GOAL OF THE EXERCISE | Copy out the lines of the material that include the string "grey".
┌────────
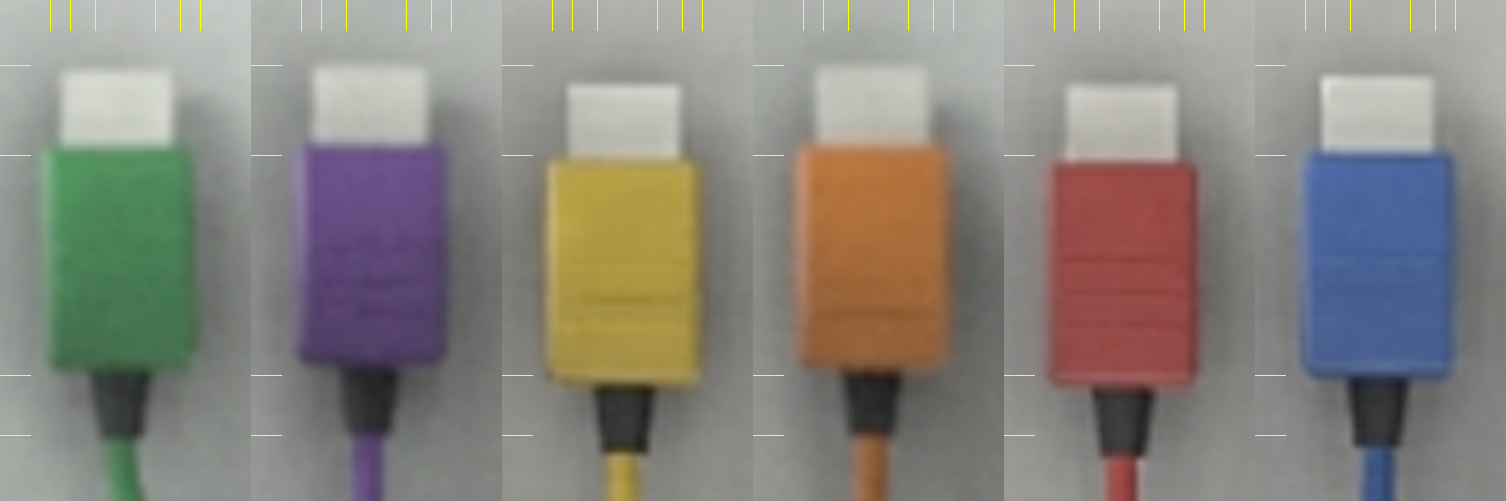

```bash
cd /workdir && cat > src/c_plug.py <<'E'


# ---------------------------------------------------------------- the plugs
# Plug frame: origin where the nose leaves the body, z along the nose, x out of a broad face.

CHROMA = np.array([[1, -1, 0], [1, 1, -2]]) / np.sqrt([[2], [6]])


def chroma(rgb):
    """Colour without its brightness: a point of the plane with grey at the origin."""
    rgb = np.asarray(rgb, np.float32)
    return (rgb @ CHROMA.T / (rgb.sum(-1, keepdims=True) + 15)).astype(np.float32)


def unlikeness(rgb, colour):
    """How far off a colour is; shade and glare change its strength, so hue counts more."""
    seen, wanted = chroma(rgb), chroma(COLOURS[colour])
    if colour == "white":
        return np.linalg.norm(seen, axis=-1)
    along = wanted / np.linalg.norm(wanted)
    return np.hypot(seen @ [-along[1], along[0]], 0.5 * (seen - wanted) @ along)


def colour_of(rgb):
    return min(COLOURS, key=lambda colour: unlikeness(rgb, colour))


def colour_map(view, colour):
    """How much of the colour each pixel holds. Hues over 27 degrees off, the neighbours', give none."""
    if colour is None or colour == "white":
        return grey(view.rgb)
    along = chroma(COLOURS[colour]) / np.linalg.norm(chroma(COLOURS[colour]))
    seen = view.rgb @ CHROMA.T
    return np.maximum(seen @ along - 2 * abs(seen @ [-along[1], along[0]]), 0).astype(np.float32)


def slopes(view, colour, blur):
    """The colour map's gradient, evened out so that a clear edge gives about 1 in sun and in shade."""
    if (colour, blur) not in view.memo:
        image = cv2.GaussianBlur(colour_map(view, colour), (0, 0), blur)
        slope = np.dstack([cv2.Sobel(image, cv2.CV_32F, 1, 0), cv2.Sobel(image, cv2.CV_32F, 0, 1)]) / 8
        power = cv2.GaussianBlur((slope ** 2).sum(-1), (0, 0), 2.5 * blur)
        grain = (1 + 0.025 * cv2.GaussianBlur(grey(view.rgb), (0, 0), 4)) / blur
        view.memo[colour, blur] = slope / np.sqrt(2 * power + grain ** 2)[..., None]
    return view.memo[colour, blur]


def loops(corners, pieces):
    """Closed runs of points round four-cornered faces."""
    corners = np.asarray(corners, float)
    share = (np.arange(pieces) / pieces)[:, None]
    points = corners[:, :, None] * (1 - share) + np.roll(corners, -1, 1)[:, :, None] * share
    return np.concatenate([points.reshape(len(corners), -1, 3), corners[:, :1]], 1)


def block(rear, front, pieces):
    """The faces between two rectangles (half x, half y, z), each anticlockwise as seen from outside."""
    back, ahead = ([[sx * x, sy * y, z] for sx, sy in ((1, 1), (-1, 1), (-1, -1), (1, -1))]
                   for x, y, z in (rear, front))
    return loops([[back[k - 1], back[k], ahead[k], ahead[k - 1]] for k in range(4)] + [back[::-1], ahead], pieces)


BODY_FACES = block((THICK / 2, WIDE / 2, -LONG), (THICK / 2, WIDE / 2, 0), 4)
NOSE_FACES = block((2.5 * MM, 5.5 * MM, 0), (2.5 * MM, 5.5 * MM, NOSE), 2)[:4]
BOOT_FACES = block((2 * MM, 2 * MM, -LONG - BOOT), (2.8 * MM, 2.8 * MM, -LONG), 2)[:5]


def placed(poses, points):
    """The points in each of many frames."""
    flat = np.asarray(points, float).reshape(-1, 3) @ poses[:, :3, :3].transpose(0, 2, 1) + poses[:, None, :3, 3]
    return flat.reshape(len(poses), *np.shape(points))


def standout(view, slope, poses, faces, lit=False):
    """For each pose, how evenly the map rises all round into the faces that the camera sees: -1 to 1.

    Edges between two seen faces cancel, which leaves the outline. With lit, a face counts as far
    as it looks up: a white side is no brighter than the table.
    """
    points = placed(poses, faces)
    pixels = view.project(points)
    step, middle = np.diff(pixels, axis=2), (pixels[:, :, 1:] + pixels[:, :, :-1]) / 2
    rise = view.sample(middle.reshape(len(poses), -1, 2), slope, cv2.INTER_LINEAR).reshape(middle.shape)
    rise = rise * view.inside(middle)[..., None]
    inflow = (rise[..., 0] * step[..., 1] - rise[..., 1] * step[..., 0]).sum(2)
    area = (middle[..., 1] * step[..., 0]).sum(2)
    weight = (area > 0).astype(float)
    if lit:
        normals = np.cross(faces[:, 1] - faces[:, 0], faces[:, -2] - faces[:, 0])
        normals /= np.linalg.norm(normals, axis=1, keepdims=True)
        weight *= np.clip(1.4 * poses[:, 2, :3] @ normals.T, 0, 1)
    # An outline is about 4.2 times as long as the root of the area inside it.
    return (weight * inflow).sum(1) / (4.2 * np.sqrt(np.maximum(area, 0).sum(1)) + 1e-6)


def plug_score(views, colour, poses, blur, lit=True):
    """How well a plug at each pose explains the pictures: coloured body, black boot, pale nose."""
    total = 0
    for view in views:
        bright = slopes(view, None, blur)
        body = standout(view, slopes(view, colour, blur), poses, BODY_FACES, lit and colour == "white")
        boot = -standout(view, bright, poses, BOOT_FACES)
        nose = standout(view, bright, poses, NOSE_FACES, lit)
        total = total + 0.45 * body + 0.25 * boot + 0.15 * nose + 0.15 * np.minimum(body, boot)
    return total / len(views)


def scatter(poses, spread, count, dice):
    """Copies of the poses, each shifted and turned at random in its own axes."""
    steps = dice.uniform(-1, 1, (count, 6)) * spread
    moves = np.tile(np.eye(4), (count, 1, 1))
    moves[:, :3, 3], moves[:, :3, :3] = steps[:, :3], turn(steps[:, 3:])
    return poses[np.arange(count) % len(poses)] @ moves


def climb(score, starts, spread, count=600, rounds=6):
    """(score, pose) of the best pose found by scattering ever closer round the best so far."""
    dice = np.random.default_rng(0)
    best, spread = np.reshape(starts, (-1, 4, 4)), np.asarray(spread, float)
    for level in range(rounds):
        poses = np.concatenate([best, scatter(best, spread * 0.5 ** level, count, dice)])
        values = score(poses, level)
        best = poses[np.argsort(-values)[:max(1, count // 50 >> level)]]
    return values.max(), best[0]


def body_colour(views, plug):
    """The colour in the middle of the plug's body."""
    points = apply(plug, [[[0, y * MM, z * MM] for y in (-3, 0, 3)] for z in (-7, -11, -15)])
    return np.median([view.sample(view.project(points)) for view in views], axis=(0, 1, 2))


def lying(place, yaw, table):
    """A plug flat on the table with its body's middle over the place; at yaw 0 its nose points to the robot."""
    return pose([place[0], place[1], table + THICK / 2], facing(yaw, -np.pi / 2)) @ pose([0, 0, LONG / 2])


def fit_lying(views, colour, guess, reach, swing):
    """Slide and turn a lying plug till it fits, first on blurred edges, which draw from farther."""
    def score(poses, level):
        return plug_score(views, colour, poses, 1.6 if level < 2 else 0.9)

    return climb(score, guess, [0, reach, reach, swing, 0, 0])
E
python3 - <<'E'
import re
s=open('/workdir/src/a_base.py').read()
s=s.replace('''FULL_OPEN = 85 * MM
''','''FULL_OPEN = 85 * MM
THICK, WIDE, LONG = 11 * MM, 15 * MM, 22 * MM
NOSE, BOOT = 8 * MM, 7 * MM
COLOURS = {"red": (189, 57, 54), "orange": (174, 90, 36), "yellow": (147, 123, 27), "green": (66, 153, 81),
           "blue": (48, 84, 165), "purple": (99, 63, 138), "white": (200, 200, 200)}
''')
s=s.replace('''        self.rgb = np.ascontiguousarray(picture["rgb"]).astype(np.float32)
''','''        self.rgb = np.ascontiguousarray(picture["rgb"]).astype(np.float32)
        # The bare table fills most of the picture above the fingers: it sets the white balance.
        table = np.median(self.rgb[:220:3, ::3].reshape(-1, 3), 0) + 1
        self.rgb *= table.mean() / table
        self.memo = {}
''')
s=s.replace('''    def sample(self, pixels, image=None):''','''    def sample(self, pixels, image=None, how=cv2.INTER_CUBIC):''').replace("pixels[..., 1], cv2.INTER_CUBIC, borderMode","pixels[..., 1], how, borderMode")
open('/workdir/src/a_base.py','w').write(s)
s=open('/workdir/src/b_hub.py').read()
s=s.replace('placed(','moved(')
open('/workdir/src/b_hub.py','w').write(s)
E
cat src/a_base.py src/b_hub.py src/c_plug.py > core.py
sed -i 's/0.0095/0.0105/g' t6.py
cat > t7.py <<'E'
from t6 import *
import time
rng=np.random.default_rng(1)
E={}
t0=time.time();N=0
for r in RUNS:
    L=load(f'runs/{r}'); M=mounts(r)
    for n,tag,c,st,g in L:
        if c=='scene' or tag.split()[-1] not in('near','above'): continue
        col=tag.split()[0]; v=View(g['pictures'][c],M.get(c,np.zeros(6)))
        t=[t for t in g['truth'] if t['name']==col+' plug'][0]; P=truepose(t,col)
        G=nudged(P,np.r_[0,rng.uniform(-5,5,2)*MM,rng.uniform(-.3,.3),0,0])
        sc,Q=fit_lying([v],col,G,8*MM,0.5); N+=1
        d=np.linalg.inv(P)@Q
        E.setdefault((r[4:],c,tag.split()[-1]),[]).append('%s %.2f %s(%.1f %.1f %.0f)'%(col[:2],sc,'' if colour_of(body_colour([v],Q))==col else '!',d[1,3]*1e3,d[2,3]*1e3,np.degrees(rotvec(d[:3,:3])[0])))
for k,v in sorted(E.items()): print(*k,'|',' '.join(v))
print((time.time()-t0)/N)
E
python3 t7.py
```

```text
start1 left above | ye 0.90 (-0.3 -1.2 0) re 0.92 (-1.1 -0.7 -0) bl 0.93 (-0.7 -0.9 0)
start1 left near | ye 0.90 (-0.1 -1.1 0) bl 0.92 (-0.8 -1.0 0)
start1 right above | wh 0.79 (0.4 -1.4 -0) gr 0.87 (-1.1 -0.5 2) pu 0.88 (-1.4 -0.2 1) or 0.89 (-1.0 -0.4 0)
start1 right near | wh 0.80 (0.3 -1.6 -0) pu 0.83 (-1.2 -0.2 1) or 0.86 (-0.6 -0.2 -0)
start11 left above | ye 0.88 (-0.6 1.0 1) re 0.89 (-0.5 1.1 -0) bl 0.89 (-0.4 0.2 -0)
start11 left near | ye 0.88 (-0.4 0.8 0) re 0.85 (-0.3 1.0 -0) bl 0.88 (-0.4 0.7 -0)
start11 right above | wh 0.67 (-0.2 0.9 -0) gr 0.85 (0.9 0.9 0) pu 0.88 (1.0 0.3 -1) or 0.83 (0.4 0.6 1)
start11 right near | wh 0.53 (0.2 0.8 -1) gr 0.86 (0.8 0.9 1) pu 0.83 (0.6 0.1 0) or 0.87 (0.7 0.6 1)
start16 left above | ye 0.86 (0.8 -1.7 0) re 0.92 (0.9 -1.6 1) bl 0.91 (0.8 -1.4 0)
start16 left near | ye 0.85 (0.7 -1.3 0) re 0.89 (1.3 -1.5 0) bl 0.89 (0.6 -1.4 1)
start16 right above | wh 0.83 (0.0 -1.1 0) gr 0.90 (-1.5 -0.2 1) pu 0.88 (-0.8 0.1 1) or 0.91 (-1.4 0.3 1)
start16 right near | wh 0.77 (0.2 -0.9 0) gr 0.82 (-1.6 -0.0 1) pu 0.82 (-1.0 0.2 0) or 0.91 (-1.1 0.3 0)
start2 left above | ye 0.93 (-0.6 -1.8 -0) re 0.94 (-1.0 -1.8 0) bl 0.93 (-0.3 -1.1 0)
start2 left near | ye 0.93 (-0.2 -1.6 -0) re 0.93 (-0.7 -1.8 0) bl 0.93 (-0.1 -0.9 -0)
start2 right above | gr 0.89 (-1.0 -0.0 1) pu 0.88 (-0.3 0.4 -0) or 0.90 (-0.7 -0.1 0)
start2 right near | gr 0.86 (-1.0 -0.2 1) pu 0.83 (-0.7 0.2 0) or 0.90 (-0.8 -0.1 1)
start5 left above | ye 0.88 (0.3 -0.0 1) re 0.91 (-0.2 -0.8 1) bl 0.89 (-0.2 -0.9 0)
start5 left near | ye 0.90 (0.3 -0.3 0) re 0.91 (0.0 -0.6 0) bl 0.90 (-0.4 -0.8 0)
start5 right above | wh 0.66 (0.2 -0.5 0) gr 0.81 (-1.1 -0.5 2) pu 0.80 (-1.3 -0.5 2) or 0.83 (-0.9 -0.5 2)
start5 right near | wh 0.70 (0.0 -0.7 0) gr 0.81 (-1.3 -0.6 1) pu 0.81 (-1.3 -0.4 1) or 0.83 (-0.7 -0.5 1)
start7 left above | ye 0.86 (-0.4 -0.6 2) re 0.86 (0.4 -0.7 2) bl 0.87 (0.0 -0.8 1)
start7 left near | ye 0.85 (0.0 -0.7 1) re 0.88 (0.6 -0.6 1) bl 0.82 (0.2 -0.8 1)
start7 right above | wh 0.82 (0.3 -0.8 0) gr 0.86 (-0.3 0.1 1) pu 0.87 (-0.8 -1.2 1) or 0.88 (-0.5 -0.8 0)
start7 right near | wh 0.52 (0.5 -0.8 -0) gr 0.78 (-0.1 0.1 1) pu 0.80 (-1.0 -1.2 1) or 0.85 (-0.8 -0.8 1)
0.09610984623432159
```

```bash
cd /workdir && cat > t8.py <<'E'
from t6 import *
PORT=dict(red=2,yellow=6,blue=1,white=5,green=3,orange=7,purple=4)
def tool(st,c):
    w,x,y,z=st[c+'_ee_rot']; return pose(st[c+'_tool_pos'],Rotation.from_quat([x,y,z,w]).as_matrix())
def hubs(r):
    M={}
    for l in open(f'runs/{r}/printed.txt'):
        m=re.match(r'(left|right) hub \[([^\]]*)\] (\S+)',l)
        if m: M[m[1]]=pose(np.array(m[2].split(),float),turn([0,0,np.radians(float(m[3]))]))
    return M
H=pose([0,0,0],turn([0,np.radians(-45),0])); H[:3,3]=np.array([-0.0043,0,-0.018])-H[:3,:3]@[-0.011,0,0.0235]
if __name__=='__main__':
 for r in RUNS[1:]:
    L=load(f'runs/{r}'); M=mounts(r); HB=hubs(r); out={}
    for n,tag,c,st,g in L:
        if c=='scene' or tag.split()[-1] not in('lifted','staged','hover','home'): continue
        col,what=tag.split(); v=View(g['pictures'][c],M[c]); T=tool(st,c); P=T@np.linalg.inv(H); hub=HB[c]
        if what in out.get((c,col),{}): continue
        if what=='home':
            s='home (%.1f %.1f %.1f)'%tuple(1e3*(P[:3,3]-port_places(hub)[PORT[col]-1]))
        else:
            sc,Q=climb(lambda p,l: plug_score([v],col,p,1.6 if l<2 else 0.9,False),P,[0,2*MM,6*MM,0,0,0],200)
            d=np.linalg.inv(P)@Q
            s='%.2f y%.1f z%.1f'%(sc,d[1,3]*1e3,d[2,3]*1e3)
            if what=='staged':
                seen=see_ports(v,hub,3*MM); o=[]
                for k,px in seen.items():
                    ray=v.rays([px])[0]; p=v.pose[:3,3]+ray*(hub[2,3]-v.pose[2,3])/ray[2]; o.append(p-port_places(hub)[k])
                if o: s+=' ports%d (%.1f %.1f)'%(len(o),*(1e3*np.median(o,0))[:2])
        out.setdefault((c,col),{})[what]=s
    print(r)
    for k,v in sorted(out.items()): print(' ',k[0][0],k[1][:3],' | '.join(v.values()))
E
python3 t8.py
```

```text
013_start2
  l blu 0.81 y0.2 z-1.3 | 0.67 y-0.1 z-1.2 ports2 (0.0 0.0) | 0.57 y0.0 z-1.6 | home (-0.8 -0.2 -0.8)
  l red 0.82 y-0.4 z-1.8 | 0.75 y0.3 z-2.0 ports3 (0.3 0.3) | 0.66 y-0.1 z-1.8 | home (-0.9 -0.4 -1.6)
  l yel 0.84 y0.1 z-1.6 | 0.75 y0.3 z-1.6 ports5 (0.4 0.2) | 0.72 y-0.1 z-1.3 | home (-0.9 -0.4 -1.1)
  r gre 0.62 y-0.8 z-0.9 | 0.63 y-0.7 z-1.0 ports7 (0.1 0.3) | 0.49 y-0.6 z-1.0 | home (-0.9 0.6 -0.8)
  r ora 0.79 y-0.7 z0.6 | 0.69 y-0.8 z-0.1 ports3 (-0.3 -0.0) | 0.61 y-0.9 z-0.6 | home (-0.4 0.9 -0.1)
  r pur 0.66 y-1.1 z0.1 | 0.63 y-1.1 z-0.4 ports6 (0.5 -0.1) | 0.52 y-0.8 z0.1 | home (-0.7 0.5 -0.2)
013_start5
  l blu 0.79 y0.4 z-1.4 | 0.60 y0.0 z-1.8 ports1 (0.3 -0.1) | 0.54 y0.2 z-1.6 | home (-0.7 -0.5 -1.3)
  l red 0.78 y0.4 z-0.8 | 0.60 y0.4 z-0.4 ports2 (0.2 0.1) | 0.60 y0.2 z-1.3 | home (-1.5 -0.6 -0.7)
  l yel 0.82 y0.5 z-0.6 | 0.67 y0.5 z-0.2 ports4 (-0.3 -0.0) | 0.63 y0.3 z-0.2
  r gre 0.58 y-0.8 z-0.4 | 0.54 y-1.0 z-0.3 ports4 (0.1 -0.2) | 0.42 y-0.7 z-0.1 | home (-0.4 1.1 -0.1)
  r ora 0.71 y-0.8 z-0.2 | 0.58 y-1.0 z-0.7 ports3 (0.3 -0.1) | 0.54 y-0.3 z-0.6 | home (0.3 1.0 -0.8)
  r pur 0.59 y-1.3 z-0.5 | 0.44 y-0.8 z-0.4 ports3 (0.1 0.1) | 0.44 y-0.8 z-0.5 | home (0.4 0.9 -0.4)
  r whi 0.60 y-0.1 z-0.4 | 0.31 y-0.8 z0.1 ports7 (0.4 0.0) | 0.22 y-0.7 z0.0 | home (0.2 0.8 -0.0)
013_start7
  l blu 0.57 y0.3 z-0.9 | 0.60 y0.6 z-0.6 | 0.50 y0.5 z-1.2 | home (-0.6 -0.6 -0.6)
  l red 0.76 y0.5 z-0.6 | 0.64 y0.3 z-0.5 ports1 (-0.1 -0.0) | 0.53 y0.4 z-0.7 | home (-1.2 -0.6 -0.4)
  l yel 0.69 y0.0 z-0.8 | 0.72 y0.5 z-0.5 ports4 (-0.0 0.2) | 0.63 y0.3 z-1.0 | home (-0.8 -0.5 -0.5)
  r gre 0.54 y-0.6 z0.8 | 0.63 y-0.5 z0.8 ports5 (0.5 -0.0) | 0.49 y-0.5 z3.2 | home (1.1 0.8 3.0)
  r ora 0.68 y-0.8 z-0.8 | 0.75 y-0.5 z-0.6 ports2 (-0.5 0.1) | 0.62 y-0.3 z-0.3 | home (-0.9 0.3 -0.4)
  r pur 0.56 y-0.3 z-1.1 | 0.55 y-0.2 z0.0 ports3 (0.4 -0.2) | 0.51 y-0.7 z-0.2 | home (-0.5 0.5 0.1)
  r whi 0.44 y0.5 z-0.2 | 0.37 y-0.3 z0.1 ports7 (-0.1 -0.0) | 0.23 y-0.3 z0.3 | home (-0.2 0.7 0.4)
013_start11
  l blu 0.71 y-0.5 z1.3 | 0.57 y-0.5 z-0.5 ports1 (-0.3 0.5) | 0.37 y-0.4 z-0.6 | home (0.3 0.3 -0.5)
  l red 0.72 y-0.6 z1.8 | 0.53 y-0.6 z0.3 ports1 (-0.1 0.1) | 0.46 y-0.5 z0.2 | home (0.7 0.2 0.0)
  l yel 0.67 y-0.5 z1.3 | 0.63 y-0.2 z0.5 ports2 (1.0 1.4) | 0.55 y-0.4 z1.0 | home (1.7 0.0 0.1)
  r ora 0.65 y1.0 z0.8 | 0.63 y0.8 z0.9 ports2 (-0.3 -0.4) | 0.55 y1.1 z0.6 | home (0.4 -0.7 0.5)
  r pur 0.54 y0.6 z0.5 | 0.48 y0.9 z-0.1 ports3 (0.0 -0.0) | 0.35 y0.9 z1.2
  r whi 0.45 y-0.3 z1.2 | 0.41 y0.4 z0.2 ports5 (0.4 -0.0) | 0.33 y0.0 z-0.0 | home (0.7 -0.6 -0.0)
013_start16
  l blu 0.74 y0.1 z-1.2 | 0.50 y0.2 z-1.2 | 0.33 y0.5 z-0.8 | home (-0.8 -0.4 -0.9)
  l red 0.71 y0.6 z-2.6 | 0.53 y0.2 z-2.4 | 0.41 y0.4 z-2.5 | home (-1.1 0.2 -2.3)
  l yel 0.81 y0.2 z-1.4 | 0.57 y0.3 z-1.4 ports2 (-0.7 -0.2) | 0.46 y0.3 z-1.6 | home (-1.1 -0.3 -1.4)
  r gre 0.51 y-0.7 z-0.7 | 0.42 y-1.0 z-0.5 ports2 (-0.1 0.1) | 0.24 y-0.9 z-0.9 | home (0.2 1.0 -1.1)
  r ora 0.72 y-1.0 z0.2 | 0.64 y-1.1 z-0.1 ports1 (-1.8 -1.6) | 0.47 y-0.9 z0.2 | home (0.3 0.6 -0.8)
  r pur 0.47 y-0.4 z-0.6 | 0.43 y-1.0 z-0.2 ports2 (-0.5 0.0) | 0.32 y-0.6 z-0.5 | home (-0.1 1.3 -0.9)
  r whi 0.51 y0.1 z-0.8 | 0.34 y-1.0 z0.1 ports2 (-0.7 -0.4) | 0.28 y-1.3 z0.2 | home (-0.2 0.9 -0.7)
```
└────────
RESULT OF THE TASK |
    """Colour without its brightness: a point of the plane with grey at the origin."""
        return grey(view.rgb)
        grain = (1 + 0.025 * cv2.GaussianBlur(grey(view.rgb), (0, 0), 4)) / blur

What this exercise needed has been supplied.